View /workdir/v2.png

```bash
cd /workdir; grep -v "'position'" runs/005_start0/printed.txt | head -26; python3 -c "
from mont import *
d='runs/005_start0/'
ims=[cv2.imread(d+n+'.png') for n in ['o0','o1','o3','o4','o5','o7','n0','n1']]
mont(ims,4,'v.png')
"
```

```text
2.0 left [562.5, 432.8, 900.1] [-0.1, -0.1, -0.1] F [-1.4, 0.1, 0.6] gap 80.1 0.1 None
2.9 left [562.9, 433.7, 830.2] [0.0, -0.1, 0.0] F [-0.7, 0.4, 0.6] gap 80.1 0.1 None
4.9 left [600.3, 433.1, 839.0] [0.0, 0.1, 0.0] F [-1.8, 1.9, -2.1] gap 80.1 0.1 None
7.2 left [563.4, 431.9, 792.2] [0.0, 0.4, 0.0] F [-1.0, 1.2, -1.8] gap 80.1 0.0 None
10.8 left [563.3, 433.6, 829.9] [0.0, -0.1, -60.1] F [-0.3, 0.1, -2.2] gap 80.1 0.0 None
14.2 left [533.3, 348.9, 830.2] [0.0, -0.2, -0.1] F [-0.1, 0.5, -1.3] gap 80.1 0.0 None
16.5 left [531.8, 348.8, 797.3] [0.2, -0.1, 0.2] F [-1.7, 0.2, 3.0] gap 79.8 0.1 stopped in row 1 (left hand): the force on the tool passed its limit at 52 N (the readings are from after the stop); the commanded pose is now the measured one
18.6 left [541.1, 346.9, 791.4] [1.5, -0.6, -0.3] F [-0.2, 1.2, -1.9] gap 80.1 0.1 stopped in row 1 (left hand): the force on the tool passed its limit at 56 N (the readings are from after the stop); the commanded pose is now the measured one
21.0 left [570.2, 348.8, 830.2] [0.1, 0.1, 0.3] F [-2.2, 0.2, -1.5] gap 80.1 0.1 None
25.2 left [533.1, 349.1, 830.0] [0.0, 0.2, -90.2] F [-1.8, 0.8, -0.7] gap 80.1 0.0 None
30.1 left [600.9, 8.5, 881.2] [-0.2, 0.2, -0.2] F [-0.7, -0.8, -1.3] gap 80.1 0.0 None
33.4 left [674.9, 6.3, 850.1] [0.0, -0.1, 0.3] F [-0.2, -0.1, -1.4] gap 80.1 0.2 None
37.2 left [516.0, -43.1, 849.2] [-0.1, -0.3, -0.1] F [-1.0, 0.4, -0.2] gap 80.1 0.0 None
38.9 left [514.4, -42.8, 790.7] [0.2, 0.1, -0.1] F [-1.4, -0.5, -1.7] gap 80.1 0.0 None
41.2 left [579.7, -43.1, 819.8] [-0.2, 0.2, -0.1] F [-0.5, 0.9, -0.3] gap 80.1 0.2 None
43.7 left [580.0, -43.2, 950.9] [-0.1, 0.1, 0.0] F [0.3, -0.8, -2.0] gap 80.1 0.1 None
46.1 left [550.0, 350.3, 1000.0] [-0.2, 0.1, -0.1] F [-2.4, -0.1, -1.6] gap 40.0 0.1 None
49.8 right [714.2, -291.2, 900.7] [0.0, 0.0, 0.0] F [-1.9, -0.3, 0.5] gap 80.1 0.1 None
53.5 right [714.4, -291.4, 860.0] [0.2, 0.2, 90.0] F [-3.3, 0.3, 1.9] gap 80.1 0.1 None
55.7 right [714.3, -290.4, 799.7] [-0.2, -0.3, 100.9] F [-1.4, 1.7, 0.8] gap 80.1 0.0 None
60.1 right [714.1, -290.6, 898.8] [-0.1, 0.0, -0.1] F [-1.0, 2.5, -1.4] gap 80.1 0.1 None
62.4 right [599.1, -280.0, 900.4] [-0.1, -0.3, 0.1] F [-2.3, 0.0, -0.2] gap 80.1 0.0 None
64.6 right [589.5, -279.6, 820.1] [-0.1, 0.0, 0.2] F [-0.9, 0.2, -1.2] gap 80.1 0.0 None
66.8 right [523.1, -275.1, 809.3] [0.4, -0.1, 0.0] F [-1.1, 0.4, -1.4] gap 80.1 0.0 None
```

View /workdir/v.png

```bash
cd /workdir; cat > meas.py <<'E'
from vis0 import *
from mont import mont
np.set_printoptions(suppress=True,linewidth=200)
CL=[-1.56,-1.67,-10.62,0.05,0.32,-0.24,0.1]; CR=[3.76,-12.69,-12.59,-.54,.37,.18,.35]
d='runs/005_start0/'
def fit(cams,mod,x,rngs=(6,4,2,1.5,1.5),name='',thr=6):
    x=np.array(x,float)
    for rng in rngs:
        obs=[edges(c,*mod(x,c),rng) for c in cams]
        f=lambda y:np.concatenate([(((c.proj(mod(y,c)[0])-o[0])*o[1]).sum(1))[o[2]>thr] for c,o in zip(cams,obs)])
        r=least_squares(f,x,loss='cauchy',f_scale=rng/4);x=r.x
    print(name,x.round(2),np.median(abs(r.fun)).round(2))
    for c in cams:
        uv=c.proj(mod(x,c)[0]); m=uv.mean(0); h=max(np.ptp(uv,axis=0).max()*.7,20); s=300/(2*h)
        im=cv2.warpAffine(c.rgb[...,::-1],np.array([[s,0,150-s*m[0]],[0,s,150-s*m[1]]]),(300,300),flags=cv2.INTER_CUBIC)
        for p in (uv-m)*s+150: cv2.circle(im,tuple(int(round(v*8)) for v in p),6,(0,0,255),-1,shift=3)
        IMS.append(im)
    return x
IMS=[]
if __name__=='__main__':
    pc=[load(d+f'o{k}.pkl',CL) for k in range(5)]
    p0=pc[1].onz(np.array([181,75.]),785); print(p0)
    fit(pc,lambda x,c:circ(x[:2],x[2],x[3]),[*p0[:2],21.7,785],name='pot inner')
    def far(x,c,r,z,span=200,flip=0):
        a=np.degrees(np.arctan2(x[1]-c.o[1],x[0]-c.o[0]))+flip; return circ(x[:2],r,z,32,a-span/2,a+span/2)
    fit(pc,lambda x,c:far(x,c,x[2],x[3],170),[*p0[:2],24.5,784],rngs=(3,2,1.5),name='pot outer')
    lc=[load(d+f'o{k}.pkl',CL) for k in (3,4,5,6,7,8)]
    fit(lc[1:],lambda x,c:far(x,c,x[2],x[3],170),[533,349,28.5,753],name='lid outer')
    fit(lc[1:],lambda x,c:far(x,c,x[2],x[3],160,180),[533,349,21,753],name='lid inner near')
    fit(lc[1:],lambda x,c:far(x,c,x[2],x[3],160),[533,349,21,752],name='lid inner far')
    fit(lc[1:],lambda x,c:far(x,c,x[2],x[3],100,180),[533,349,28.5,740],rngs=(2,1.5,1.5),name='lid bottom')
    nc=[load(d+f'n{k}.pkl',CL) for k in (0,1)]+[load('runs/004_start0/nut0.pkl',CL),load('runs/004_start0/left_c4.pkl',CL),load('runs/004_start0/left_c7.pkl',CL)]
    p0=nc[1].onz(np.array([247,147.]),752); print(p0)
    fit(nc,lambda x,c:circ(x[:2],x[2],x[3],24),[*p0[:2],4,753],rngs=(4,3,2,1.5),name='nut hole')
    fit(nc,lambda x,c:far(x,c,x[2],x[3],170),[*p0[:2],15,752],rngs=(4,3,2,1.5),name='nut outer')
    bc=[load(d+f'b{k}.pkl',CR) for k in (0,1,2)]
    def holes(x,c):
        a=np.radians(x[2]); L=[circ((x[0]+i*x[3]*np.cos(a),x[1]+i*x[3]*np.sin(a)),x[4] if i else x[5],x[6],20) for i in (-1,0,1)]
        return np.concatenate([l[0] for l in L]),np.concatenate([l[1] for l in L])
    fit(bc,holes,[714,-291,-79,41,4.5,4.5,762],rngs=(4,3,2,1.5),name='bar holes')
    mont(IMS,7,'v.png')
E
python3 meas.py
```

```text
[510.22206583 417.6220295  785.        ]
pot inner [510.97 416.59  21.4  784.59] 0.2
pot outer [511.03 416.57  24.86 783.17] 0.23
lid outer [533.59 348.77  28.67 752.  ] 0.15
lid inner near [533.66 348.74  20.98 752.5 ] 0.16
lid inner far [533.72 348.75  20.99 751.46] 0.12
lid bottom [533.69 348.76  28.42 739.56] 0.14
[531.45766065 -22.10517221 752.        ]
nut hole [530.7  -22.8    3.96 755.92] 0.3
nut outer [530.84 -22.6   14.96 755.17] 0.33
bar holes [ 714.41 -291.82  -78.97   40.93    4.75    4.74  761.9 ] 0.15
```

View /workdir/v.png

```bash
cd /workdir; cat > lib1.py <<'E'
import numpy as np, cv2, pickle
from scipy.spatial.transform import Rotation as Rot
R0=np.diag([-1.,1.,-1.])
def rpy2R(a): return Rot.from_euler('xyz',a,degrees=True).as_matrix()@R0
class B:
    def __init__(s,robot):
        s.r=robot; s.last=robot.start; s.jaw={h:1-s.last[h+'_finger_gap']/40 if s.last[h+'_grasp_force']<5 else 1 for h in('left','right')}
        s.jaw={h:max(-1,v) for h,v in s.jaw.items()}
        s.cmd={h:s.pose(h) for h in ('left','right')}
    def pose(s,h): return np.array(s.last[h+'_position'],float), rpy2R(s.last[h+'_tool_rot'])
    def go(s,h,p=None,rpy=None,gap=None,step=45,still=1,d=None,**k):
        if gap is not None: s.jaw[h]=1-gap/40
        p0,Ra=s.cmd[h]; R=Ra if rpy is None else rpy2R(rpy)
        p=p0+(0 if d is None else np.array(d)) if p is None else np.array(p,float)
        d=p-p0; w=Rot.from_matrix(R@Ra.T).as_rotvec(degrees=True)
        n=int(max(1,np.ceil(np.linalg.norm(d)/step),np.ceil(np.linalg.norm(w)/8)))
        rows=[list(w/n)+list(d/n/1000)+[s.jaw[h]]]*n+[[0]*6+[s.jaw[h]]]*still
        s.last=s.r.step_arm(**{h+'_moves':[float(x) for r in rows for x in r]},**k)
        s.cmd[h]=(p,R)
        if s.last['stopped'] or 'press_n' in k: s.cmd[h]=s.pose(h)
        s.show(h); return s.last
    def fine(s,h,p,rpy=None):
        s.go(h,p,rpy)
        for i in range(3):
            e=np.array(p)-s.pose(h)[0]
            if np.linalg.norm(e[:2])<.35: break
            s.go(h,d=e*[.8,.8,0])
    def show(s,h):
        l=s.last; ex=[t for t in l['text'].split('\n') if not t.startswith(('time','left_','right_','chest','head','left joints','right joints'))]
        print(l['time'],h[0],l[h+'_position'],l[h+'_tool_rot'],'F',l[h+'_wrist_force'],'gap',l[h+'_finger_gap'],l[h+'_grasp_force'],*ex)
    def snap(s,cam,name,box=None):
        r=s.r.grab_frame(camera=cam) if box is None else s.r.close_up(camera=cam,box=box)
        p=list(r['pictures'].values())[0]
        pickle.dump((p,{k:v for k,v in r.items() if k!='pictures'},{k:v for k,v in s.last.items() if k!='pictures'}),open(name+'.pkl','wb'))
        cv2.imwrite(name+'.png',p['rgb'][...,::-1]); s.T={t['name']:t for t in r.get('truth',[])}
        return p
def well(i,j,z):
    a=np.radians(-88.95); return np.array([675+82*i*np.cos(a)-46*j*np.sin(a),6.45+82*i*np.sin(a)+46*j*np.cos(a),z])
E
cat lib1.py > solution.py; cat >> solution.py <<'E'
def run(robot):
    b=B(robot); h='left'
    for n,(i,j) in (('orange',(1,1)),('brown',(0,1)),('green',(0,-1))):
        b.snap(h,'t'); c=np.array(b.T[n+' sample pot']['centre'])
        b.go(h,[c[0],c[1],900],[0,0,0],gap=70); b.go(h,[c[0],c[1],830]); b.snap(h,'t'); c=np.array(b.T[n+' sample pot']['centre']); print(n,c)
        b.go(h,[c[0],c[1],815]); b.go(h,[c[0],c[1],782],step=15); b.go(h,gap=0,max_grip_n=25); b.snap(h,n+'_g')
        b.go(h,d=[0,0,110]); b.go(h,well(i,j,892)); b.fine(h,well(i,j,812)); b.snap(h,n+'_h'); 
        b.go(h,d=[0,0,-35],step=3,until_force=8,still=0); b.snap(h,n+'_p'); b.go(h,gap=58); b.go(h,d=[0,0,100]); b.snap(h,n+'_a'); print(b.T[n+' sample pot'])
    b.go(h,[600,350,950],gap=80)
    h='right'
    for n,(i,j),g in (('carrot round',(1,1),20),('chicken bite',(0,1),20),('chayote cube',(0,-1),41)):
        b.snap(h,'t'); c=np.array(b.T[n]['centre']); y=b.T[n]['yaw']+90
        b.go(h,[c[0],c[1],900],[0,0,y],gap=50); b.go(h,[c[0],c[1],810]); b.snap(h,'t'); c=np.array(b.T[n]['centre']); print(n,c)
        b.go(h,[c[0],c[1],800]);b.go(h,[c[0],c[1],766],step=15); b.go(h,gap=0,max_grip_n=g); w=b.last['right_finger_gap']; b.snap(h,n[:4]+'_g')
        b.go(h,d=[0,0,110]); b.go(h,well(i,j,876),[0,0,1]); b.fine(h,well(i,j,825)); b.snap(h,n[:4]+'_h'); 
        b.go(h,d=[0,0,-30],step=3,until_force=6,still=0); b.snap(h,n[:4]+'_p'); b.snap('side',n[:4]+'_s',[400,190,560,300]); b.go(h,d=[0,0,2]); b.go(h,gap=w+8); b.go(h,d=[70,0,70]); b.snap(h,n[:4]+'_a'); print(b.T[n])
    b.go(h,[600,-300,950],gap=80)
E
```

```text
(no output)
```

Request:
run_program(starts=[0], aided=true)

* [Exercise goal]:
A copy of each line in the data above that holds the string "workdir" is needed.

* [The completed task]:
View /workdir/v2.png
cd /workdir; grep -v "'position'" runs/005_start0/printed.txt | head -26; python3 -c "
View /workdir/v.png
cd /workdir; cat > meas.py <<'E'
View /workdir/v.png
cd /workdir; cat > lib1.py <<'E'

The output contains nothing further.